Todos los ciudadanos de este país tienen alguna idea
(o varias) de cómo regenerar la vida política española. Los únicos que parecen
no tener ninguna son los políticos.
Ahí radica precisamente el problema. En ellos.
O sea, que si logramos reconvertir a nuestros
políticos modificando su comportamiento, cambiando su modo de organizarse (o
sea, los partidos políticos), exigiéndoles ser más competentes, atribuyéndoles
responsabilidades (incluso penales) y obligándoles a responder directamente
ante sus electores (y no ante los partidos que los manejan) habremos regenerado
nuestra democracia antes siquiera de habernos dado cuenta.
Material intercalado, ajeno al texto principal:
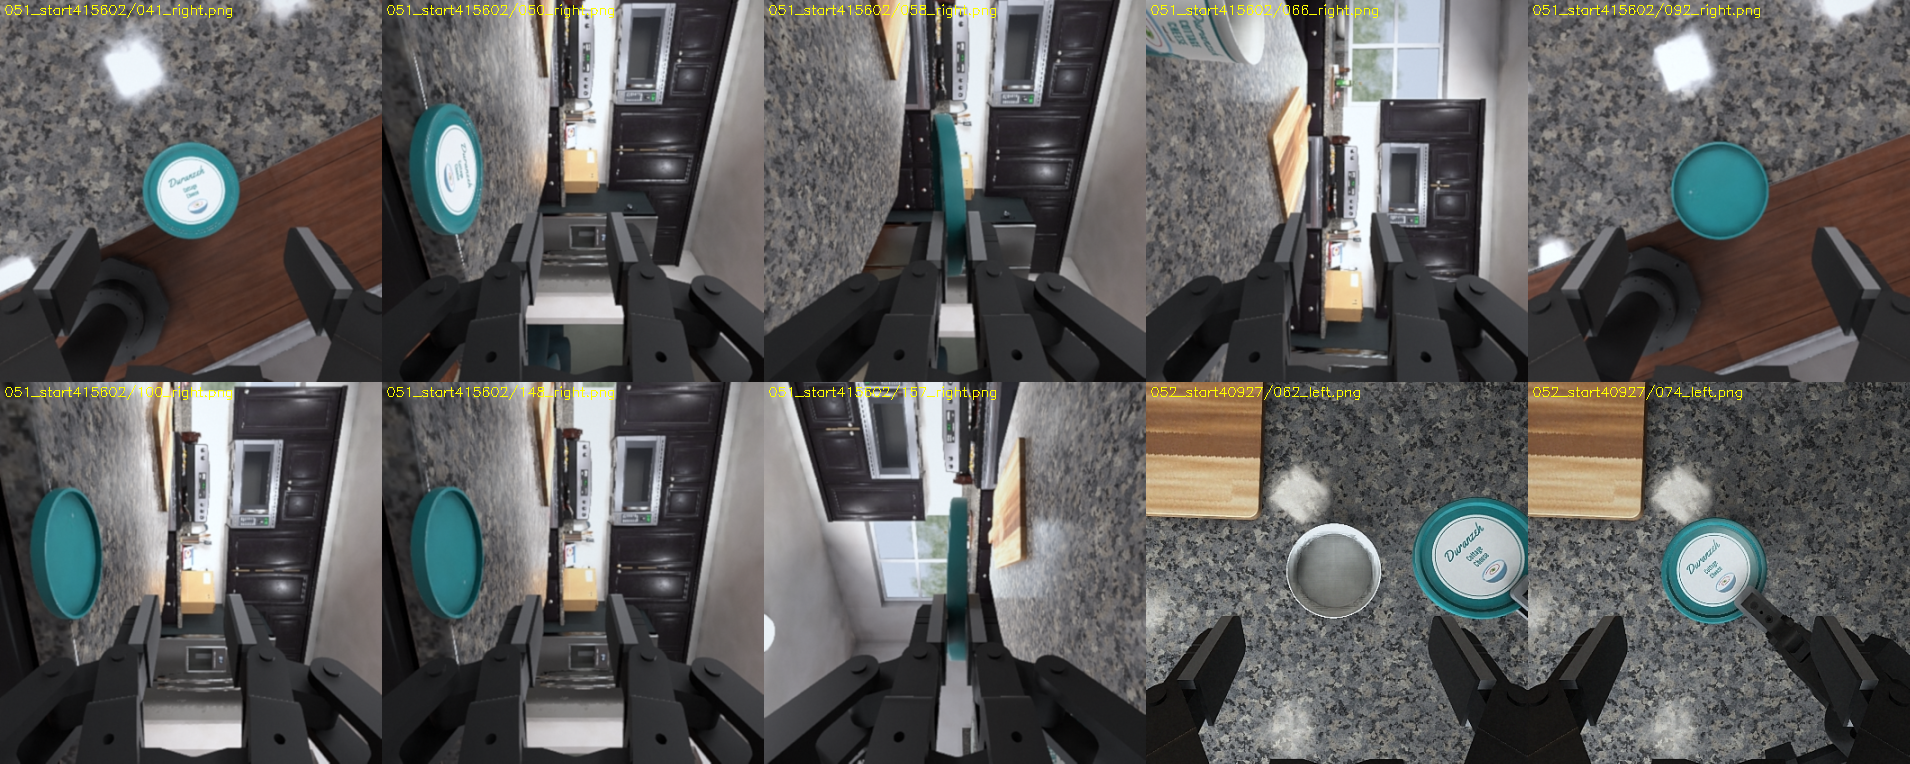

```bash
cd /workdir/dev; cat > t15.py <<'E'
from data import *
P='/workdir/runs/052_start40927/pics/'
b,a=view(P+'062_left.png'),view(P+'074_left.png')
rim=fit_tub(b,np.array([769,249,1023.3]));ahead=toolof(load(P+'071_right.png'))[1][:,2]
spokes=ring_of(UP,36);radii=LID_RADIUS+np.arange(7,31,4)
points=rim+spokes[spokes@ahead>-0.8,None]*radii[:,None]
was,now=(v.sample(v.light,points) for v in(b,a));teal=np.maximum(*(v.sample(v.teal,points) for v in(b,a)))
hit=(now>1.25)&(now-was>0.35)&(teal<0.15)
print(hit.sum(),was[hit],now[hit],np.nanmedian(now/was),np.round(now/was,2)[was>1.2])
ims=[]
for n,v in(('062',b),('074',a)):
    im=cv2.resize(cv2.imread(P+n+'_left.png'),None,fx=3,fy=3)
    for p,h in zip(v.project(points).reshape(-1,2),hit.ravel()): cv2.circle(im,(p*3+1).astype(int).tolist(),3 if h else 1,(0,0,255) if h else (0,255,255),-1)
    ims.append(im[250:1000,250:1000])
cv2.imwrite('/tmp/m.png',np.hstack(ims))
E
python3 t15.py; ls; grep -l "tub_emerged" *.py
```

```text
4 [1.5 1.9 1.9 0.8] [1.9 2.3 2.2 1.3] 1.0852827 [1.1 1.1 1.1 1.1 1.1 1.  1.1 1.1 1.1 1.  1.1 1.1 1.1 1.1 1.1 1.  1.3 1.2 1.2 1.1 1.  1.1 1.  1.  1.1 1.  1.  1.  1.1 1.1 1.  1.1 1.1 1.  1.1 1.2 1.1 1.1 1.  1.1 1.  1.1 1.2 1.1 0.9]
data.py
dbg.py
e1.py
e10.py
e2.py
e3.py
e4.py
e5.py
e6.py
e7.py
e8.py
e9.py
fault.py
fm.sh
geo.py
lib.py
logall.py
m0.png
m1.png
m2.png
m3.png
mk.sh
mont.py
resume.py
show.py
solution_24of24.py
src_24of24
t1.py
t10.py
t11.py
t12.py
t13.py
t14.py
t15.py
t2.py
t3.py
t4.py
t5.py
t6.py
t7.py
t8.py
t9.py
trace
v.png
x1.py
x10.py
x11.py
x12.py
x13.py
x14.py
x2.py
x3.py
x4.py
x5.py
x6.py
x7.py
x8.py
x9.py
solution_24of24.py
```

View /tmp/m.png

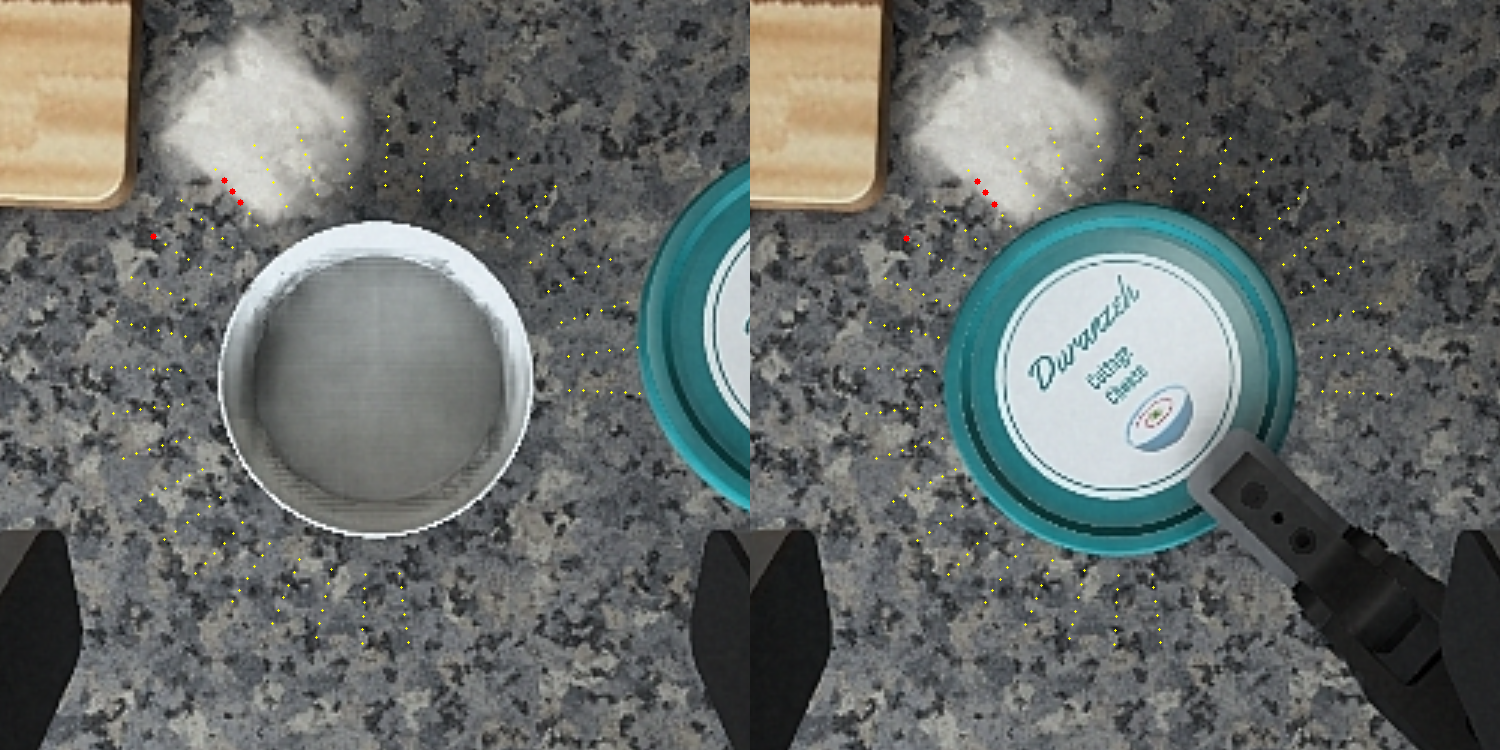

Lo primero, que los políticos sean competentes. ¿De
qué, por consiguiente, esa interminable serie de asesores que no son más que
enchufados a costa del erario público? Si algún político necesita asesorarse
(como nos ocurre a cualquiera), tiene para ello cantidad de funcionarios
públicos, se supone que bien preparados y que han superado oposiciones
específicas para el cometido que se les ha asignado.
En segundo lugar: ¿quiénes deben ser políticos? Muy
sencillo: los que el pueblo quiera y no los que designen unos partidos
condicionados por intereses endogámicos. Hay muchos sistemas para ello: desde
listas abiertas hasta bajar el umbral electoral, pasando por la circunscripción
uninominal, en la que un solo candidato por partido pelee en cada distrito por
ganar el voto de los electores.
Finalmente, hay que concluir con la impunidad clasista
de los políticos de oficio, que entran en esa profesión en la adolescencia (en
vez de continuar sus estudios) y la prolongan de por vida, jubilándose en
consejos consultivos, empresas públicas y otros inútiles asesoramientos de los
que no tienen ni idea (en confesión propia de ex consejeros de cajas de ahorros
ante las comisiones correspondientes).
Así se acabaría con el ruinoso abultamiento de lo
público, la opacidad administrativa (como la de afirmar en sede parlamentaria
que los contratos públicos son confidenciales, vaya por Dios) y la
irresponsable ignorancia de unos políticos asilvestrados e imbéciles.
Como ven, se trata de unas ideas mínimas para
aplicar el sentido común en vez de la conveniencia partidista. Pero, claro,
como la reforma está en manos de los mismos que se verían perjudicados por
ella, ya me dirán cómo podemos meterla mano.